Al via il primo appuntamento del ciclo di eventi MioDottore Connect sulla Medicina narrativa. Ecco chi c’era e cosa si è detto

“La medicina comincia con un racconto – scriveva Siddartha Mukherjee – perché i pazienti raccontano storie per descrivere la malattia, i medici per comprenderla, e la scienza per spiegarla”. Così Amalia Egle Gentile, responsabile del progetto LIMeNAR  dell’Istituto superiore sanità (Iss), introduce l’evento “Prevenzione, salute e medicina narrativa in Italia: quali scenari – conoscenze ed esperienze cliniche a confronto” promosso da MioDottore connect, la community della sanità digitale del gruppo Docplanner in Italia, in collaborazione con la Società italiana di medicina narrativa (Simen). Un’importante occasione di confronto e dibattito tra i principali esperti ed esponenti politico-istituzionali sul tema della medicina narrativa.

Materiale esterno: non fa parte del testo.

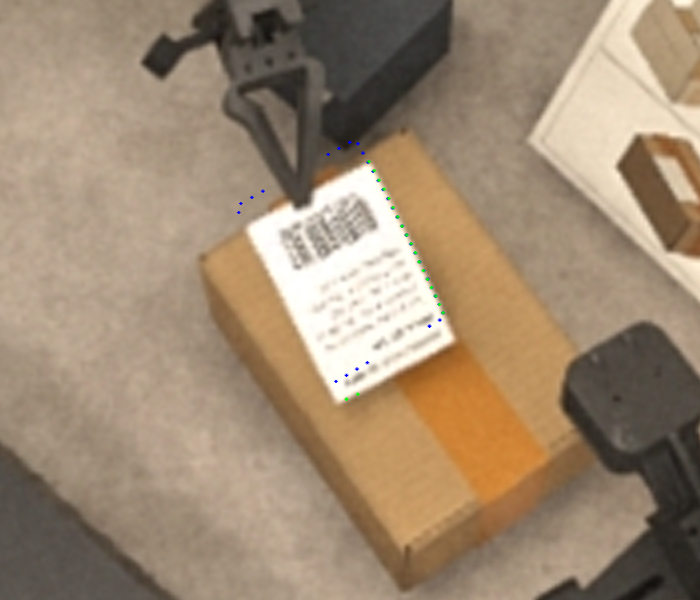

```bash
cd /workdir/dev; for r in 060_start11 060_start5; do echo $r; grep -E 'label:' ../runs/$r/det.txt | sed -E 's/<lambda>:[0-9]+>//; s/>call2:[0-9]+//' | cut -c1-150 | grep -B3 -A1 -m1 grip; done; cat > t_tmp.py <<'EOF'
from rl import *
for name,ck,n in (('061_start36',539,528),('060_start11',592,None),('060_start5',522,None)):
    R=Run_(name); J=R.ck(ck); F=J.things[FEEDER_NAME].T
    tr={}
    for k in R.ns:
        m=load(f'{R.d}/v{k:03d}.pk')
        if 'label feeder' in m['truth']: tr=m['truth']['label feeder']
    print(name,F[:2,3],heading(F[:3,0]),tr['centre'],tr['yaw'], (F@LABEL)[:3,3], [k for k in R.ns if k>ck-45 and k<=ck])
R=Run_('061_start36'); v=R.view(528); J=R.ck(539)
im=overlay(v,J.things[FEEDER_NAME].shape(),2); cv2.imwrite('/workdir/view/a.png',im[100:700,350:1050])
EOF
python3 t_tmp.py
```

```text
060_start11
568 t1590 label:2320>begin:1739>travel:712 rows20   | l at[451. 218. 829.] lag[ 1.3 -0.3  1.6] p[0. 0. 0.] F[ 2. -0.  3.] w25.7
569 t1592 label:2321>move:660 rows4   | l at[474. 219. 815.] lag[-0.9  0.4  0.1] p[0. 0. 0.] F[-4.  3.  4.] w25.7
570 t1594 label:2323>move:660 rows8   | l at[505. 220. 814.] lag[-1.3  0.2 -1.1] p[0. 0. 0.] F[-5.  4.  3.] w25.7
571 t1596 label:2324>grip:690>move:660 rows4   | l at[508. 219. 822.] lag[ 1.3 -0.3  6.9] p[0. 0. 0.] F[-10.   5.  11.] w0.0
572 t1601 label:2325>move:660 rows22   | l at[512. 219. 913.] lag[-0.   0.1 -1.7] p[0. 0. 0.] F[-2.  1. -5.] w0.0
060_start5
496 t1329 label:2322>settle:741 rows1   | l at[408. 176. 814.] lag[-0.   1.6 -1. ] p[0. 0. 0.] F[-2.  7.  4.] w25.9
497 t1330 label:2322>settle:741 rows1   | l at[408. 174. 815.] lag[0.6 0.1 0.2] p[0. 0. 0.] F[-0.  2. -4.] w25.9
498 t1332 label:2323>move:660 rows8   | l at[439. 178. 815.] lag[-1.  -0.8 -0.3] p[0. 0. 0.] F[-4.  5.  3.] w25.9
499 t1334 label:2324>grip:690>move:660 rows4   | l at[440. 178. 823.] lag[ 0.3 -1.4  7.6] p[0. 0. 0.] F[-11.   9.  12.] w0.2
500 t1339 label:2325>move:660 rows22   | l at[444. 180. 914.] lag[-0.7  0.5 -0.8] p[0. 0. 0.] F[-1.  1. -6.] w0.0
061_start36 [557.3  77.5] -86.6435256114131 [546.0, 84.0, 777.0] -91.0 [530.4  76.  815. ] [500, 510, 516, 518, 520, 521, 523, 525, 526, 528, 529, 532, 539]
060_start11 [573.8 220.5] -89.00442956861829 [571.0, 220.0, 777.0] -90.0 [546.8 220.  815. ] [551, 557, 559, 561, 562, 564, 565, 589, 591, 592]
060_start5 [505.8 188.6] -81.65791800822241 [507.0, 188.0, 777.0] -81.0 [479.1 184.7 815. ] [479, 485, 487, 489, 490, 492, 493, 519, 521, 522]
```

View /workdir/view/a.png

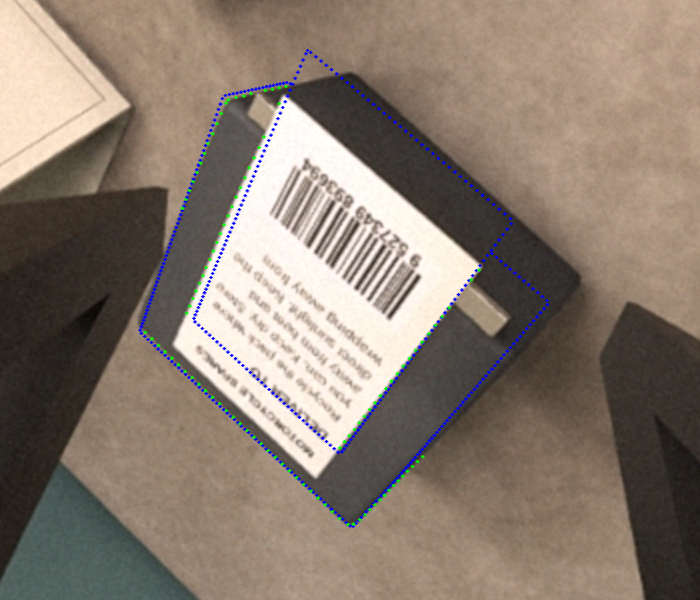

Un cambio di paradigma fondamentale che pone al centro l’elemento della narrazione come strumento di cura della persona con patologia e di chi le sta accanto, nel perseguimento di una sanità più equa e sostenibile, fondata sulla partecipazione attiva di tutti i soggetti coinvolti.

OLTRE LA MALATTIA

“La medicina narrativa è di tutti – ha esordito Stefania Polvani, presidente della società italiana di medicina narrativa (Simen) – perché si dota di quelle abilità narrative che tutti possiedono: il linguaggio, la comunicazione, la relazione e l’ascolto”. E negli ultimi anni ha acquisito una sempre maggiore rilevanza in Italia, l’unico Paese ad avere una società scientifica dedicata. Eppure, la quasi totalità dei pazienti (96%) e la maggioranza dei medici (56%) non conosce la medicina narrativa.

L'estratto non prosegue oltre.